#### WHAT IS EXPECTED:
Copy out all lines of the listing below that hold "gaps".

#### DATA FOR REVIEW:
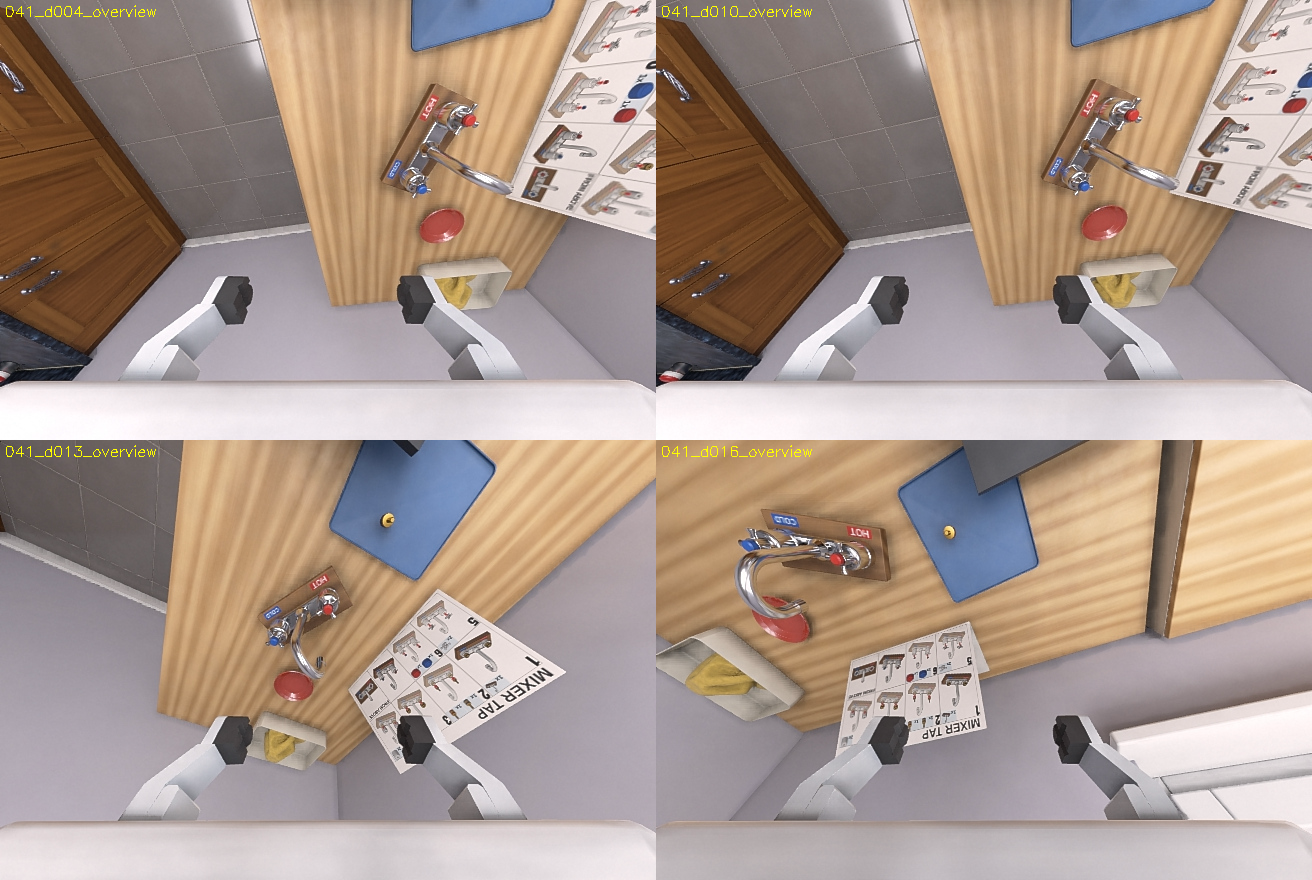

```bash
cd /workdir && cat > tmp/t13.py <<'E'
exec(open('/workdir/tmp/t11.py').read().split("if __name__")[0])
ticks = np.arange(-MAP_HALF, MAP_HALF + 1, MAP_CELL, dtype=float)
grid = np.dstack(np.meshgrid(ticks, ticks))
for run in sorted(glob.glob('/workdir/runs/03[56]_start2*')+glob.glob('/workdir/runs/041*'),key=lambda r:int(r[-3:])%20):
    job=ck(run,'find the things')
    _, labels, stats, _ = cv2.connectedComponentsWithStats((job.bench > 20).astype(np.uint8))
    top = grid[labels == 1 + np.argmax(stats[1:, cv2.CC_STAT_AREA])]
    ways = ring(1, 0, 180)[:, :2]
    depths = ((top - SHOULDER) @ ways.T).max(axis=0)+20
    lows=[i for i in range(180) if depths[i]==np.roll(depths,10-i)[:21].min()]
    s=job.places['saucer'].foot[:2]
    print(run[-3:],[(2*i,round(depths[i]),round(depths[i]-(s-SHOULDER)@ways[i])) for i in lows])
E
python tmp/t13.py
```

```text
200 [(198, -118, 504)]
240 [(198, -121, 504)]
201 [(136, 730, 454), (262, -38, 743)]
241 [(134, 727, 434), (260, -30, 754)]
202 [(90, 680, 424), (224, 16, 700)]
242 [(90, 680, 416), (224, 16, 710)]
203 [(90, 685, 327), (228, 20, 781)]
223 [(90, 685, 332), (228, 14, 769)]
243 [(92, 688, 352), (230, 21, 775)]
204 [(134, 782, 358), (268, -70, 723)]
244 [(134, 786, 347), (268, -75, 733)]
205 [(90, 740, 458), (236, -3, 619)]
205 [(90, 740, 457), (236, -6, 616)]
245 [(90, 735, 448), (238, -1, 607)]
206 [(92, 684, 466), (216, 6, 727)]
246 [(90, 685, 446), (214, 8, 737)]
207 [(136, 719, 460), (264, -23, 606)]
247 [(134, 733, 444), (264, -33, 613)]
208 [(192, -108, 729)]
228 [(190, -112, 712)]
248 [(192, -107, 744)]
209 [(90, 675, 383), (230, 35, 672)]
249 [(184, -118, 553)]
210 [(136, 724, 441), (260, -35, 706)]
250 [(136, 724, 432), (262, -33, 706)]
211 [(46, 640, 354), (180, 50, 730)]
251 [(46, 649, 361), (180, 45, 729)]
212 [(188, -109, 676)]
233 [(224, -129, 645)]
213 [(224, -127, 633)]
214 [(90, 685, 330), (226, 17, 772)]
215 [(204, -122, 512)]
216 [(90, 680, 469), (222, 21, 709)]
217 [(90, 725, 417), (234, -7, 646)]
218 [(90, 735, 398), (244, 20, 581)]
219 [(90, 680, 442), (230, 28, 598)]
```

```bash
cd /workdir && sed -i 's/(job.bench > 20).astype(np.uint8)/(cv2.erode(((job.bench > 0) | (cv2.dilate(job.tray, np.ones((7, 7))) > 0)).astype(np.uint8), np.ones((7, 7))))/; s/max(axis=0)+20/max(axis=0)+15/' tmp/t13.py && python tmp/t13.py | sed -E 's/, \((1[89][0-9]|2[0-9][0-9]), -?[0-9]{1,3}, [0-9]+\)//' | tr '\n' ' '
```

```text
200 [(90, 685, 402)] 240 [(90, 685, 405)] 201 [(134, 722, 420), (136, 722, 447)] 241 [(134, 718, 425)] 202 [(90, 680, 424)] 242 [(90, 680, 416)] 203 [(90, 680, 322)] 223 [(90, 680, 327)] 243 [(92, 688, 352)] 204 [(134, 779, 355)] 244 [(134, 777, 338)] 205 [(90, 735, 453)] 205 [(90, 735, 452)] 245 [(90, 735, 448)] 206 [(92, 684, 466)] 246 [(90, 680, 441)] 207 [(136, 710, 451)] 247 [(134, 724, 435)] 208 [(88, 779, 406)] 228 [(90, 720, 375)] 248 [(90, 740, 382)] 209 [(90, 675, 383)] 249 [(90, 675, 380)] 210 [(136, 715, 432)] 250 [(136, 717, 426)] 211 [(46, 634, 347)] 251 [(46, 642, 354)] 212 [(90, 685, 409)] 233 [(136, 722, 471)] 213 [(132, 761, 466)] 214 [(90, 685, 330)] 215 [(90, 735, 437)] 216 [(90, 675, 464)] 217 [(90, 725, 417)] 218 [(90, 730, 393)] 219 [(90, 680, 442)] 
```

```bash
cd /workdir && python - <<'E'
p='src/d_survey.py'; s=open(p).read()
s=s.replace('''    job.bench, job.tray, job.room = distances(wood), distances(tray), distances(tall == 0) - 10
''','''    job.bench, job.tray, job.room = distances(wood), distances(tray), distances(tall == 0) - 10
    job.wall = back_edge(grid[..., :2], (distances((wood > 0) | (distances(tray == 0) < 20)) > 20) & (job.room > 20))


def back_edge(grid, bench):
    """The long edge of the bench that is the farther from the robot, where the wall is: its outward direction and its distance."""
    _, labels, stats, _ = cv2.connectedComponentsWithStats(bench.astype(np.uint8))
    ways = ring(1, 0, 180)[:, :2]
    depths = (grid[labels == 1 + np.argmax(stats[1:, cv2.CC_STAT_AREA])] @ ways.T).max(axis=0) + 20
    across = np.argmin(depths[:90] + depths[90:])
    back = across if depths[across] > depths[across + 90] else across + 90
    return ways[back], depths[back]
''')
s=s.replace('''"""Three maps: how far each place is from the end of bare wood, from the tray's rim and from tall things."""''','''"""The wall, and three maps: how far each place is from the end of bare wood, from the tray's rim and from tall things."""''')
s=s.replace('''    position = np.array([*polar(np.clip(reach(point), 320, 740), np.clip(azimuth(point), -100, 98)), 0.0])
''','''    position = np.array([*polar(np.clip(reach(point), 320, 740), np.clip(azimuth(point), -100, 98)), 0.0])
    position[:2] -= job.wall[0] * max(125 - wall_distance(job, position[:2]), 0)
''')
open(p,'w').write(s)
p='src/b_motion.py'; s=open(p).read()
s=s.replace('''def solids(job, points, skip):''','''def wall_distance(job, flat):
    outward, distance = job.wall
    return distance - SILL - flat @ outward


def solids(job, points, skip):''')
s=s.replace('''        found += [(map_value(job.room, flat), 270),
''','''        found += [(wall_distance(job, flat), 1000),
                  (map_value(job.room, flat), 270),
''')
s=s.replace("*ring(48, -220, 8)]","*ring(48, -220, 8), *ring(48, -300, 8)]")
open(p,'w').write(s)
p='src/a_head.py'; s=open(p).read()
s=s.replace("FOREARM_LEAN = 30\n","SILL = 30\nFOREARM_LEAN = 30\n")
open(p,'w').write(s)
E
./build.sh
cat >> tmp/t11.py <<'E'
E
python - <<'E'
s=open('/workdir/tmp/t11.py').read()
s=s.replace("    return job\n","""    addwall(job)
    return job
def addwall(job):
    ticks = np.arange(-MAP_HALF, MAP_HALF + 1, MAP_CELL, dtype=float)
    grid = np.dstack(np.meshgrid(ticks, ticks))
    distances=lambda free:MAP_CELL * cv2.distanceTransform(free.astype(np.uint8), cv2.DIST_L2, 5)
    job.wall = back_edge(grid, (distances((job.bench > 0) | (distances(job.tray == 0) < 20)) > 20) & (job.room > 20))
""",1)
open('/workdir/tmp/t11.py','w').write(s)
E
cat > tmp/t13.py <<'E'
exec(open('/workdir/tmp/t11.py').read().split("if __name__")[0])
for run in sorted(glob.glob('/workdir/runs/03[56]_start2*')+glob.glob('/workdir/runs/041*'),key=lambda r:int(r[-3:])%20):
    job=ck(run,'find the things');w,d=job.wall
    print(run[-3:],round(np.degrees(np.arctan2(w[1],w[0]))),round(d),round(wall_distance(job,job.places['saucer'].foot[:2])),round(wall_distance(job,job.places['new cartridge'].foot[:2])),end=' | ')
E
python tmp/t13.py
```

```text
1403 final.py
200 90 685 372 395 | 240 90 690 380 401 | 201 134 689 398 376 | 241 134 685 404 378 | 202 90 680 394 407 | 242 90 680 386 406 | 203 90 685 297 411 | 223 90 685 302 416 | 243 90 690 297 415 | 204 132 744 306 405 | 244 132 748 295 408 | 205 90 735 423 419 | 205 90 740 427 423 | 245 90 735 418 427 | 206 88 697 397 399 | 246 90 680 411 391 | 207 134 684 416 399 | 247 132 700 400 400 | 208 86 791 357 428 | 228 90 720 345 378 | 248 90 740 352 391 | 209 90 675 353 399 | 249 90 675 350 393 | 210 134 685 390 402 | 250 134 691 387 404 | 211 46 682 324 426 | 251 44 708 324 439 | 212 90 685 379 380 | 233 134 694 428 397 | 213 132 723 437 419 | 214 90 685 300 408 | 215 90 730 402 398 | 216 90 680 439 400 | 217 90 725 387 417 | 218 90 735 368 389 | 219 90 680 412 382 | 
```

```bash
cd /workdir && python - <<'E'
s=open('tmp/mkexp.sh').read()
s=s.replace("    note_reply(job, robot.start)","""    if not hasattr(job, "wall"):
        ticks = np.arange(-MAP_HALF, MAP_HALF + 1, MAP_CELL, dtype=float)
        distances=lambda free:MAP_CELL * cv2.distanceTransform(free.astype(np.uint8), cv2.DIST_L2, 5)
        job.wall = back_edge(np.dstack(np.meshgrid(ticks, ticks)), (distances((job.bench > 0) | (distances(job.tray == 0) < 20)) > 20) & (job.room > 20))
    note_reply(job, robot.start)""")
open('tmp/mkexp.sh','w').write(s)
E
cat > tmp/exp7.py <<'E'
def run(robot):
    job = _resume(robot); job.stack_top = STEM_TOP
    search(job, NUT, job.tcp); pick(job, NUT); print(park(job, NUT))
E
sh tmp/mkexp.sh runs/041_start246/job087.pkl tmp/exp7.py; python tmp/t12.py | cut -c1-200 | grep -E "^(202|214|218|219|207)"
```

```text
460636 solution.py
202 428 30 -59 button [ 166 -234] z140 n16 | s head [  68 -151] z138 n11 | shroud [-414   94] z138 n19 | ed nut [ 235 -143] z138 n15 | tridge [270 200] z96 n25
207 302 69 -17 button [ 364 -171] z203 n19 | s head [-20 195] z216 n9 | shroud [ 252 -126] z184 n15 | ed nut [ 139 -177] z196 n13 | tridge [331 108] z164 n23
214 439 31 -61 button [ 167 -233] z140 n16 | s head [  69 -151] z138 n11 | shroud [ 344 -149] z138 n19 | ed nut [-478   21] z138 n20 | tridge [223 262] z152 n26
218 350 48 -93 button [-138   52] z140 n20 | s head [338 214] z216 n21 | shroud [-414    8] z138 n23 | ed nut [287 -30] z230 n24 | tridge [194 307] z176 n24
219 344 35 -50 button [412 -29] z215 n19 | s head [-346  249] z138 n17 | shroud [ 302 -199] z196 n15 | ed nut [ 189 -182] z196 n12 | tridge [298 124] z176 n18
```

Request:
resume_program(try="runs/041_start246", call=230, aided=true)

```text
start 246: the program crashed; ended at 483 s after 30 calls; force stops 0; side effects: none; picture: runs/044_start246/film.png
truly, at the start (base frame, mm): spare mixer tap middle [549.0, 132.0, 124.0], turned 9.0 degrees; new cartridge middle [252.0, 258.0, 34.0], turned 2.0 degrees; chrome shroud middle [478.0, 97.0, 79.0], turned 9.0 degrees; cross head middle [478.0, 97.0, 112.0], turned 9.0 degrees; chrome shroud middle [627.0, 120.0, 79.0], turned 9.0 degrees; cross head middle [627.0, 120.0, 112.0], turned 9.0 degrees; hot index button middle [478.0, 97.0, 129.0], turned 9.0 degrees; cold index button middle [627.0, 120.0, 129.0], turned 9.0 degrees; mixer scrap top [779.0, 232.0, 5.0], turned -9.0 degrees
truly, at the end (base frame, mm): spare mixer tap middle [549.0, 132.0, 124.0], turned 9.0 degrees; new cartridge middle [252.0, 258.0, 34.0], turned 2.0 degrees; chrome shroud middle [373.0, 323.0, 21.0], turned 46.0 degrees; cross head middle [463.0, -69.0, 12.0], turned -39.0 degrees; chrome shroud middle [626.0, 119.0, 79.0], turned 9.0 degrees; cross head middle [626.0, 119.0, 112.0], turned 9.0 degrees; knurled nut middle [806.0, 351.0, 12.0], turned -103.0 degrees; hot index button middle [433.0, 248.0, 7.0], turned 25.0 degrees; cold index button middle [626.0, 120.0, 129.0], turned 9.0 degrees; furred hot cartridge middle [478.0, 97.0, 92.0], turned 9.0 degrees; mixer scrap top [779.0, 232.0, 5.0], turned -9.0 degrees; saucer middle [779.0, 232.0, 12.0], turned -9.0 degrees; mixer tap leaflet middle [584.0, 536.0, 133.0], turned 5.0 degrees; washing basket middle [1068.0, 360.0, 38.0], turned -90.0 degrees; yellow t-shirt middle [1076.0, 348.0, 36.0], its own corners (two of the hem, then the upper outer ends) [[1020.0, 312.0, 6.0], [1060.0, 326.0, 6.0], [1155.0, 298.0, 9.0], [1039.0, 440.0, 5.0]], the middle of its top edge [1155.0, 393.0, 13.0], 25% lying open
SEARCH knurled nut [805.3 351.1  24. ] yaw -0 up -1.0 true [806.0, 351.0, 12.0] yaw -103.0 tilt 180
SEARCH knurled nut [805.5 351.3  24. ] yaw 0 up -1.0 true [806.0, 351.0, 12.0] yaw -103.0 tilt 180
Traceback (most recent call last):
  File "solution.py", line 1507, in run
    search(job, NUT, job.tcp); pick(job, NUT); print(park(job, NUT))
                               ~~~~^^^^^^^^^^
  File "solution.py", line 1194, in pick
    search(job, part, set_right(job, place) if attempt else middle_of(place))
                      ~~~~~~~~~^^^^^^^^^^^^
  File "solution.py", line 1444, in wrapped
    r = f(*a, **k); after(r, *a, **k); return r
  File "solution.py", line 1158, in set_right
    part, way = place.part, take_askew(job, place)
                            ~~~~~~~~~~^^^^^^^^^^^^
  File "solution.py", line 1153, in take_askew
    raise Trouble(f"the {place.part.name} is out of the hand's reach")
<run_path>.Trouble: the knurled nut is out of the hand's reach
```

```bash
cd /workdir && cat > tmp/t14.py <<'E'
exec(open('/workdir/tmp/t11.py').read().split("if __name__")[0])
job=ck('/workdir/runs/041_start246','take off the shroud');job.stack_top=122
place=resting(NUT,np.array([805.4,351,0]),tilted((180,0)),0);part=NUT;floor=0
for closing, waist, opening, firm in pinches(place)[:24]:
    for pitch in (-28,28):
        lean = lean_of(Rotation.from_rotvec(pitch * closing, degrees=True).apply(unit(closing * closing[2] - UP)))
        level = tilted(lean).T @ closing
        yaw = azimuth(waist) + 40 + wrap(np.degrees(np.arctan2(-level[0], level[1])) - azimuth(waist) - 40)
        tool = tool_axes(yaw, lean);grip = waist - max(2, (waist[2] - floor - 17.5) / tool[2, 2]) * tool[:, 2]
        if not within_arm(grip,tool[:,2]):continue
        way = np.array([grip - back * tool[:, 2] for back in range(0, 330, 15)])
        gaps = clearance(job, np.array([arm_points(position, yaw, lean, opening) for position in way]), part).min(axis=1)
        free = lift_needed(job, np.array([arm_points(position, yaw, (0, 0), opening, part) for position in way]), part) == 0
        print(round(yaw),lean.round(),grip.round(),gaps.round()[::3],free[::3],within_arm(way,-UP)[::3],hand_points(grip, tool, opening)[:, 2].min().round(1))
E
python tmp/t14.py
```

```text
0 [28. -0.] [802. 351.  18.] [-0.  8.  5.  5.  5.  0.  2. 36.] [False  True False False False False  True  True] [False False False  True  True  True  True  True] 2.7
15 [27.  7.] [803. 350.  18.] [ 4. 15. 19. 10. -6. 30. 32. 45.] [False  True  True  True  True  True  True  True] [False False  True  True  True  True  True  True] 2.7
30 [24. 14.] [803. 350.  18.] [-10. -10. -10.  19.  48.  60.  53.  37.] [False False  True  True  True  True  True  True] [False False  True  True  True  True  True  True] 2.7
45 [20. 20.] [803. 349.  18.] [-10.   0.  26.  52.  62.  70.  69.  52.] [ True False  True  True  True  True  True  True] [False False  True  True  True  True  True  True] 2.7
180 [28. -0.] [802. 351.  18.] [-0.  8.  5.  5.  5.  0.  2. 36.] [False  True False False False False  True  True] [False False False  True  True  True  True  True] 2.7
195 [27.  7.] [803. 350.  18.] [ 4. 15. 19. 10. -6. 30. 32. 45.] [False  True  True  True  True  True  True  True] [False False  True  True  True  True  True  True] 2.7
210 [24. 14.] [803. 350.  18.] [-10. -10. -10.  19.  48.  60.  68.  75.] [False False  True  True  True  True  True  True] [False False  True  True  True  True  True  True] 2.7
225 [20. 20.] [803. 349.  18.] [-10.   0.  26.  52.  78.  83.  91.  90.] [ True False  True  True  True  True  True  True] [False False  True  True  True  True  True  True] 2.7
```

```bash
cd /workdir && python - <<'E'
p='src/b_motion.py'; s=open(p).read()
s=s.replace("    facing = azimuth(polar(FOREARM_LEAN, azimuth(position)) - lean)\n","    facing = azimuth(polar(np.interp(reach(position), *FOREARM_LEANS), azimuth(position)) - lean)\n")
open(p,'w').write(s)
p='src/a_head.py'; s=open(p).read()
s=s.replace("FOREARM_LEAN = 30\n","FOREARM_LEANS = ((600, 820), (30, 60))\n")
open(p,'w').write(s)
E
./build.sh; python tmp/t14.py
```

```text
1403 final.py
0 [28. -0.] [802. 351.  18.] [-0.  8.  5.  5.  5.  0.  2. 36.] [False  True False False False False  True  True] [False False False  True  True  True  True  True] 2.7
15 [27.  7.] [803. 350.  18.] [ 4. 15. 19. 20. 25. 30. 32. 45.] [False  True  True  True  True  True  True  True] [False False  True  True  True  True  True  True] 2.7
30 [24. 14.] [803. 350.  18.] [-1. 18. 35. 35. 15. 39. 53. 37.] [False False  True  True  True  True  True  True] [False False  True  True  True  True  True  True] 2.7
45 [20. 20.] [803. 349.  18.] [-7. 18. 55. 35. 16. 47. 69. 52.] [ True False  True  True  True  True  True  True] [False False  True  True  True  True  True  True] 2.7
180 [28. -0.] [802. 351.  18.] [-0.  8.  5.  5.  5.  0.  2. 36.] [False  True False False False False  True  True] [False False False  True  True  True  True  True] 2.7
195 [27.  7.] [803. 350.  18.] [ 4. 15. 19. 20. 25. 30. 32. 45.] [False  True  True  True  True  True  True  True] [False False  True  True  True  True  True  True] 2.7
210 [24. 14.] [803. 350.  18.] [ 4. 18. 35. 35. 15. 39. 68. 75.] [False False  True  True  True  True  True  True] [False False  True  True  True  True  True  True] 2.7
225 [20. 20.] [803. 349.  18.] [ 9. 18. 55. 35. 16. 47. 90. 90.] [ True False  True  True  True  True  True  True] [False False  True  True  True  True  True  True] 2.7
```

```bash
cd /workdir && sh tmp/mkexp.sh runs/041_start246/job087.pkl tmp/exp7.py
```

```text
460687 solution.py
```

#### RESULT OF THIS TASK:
        gaps = clearance(job, np.array([arm_points(position, yaw, lean, opening) for position in way]), part).min(axis=1)
        print(round(yaw),lean.round(),grip.round(),gaps.round()[::3],free[::3],within_arm(way,-UP)[::3],hand_points(grip, tool, opening)[:, 2].min().round(1))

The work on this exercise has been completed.